Delivered to 15,000 Plainfield "doorsteps" Monday, Wednesday, Friday & Sunday

Monday, July 28, 2008

Muhlenberg: Rescue money for who?



Bennet Zurofsky, Esq., the attorney representing POP in the matter of the closing of Plainfield's Muhlenberg Hospital by Solaris Health System, has written Commissioner Heather Howard asking that the matter be reconsidered.

His letter of July 23 is a followup to one of July 17 to the State Health Planning Board, after which he learned the SHPB had already forwarded its recommendation to the Commissioner and that the SHPB was no longer able to reconsider.

Zurofsky outlines the reasons he believes Commissioner Howard is compelled to re-examine the matter, including that a law passed merely days after the June 6 SHPB hearing in Plainfield established a process for using a $44M emergency fund to stabilize situations just like that of Muhlenberg.

I have posted the documents online (the files are far too large to be emailed) where all can review them.

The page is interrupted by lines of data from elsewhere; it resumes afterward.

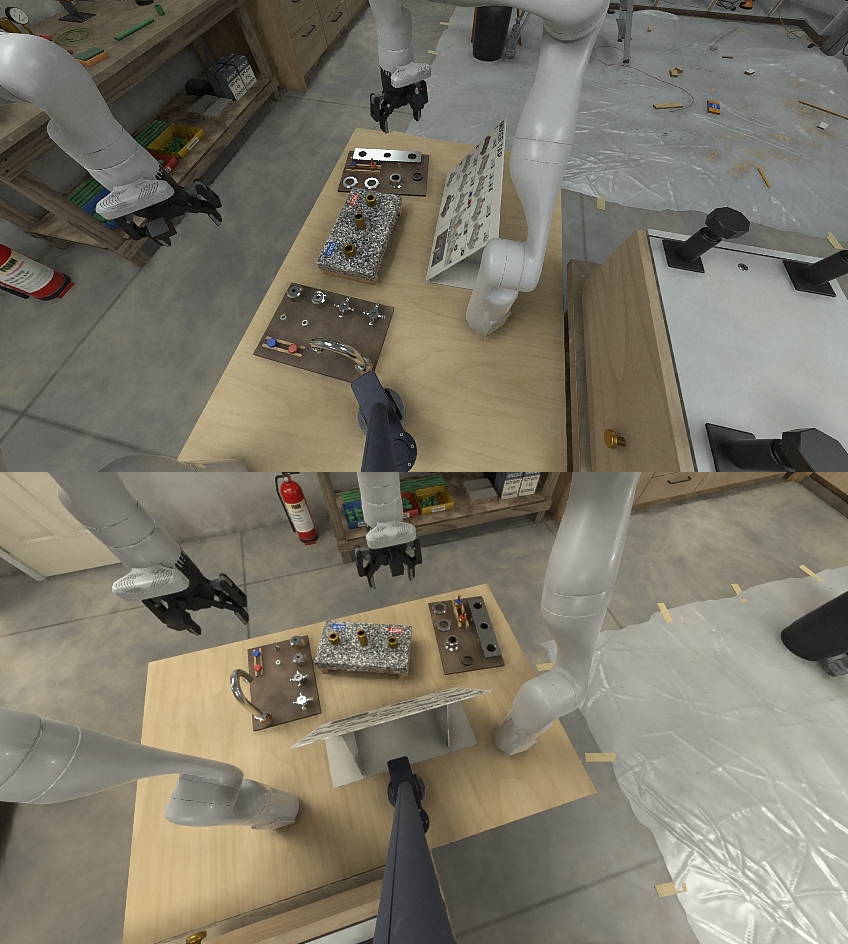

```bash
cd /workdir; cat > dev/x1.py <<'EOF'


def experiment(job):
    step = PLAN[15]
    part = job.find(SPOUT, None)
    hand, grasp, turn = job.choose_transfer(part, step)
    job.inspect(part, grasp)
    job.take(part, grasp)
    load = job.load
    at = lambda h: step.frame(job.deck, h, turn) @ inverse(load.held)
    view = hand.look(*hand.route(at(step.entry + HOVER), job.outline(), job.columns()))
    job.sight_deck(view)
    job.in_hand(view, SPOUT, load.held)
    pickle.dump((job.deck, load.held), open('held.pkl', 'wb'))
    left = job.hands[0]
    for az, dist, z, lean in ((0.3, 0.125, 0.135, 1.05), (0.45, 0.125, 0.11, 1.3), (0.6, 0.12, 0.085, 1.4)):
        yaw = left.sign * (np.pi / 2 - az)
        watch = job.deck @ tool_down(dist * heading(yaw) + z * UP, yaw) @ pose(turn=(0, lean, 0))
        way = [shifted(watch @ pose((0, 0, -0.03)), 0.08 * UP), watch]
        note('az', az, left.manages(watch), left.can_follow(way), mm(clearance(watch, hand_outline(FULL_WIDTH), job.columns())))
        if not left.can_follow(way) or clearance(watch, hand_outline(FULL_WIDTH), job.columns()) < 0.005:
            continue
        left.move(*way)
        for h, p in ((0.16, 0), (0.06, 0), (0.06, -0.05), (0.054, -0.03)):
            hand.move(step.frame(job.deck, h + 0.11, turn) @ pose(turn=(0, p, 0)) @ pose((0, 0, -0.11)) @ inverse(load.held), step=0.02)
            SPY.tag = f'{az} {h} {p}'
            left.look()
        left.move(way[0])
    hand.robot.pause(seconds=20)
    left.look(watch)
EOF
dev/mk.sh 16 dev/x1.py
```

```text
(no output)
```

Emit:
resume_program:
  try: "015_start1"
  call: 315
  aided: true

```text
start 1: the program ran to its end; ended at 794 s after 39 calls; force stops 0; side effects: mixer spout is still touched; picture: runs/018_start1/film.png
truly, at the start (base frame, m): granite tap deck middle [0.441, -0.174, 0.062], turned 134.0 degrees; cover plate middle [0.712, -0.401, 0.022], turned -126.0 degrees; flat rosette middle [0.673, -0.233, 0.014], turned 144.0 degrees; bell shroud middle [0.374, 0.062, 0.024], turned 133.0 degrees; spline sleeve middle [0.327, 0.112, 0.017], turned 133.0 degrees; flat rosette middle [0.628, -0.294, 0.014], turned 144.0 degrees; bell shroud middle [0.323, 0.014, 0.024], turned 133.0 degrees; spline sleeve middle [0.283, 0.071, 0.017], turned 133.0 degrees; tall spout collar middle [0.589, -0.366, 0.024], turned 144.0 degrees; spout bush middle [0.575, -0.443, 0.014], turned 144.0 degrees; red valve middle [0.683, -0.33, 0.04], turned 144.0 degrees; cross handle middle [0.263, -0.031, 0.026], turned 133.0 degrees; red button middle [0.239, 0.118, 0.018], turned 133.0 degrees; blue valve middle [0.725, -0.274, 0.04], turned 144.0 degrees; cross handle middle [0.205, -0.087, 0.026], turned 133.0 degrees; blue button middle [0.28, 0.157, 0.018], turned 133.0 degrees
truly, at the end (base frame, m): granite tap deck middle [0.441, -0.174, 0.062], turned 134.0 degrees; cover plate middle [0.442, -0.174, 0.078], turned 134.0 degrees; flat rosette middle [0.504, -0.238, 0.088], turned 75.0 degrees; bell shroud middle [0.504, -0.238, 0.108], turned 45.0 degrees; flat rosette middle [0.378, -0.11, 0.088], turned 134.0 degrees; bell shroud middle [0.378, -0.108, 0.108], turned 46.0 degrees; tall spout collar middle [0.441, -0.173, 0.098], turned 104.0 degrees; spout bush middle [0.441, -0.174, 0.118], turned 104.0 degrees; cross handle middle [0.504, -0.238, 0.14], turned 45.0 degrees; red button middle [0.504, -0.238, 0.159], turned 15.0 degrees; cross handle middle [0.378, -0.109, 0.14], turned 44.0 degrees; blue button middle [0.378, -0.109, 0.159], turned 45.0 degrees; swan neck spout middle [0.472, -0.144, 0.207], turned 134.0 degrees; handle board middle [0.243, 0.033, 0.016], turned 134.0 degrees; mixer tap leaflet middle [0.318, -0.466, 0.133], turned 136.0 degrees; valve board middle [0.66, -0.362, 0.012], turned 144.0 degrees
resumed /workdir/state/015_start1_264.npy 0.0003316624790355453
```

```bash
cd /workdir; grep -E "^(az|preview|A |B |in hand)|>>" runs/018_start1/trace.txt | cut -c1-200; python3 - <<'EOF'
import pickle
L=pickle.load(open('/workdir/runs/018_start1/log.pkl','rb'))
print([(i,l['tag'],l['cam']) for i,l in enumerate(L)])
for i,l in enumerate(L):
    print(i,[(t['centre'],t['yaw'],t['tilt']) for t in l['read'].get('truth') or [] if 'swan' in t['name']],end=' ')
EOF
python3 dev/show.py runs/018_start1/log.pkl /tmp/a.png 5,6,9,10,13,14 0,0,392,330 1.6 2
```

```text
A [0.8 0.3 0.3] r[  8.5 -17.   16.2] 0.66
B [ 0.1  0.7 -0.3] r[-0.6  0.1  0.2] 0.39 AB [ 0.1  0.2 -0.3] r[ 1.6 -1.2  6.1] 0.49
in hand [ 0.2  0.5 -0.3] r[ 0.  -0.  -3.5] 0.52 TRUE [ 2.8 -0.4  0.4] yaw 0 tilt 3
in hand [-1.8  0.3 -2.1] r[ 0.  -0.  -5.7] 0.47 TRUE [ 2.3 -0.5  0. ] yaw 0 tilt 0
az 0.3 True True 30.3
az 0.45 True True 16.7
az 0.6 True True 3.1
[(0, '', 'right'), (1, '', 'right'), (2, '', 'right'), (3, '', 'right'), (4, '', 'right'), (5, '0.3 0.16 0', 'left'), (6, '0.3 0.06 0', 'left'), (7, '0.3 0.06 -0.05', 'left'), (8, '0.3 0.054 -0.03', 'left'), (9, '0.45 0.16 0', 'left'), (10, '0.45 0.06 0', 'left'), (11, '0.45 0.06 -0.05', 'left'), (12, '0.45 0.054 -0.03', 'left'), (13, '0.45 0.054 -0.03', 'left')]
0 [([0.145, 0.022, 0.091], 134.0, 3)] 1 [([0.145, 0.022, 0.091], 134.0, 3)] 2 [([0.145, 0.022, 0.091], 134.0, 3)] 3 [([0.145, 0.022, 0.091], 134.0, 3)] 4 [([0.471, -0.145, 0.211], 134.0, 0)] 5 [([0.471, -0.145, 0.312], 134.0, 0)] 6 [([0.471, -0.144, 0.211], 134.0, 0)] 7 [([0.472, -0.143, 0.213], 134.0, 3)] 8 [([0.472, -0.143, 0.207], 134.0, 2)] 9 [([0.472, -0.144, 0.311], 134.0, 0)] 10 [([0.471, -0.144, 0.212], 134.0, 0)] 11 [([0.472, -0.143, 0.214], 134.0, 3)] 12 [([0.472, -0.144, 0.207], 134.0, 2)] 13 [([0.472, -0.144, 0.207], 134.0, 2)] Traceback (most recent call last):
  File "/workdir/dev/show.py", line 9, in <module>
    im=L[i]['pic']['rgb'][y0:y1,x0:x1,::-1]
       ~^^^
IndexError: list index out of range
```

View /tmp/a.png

Here is the 'statement of the sponsors' (with line numbers) which sums up the new law's main points --
8 STATEMENT
9
10 This bill amends the “New Jersey Health Care Facilities
11 Financing Authority Law” to expand the purposes of the authority’s
12 hospital asset transformation program, which is established
13 pursuant to N.J.S.A.26:2I-7.
14 Specifically, this bill would authorize the authority, subject to
15 the approval of the State Treasurer, to provide, in connection with
16 the hospital asset transformation, any nonprofit health care
17 organization in the State with the funds to:
18 • satisfy the outstanding bonded indebtedness or any other
19 outstanding indebtedness of any hospital in the State;
20 • pay the costs of transitioning a general hospital to a nonprofit,
21 non-acute care health care-related facility, including, but not
22 limited to, construction, renovation, equipment, information
23 technology and working capital;
24 • pay the costs related to transitioning acute care and related
25 services from the hospital at which inpatient acute care
26 services are to be terminated to an existing nonprofit general
27 hospital, including, but not limited to, construction,
28 renovation, equipment, information technology and working
29 capital;
30 • pay the costs associated with the closure of a general hospital;
31 • pay the costs of the acquisition of a general hospital in the
32 State for the purposed of either (i) moving an existing general
33 hospital’s services into the acquired hospital and closing the
34 acquirer’s inpatient acute care services, or (ii) closing its
35 inpatient acute care services;
36 • pay capitalized interest;
37 • fund a debt service reserve fund;
38 • pay the costs associated with the issuance of any bonds for any
39 of the aforementioned purposes; or
40 • pay other costs specifically related to the closure or transition
41 of inpatient acute care services as identified in the contract
42 with the Treasurer.

Reviewing the materials, two items jumped out --
  1. Per Zurofsky's final brief of 6/10/08, he notes that the Reinhardt Commission supplied the software necessary for a rational analysis of closing decisions to HHS; there is no indication I can find anywhere that Commissioner Howard ordered the software be used to analyze the CN application by Solaris to close Muhlenberg.

  2. Sponsors of the bill (S2790/A4349), which passed both the Assembly and the Senate on June 21, were none other than Sen. Ray Lesniak and Assemblymen Neil Cohen and Joe Cryan -- all of Union County.
Would one be off base to infer that the legislation, tailored as it was by Union County legislators, was intended for the Muhlenberg case?

But for whose benefit? Muhlenberg's? Or Solaris'?

It all depends on which end of the tube you are looking down, I guess.

Could that be why Assemblyman Green is not listed as a primary sponsor of the bill?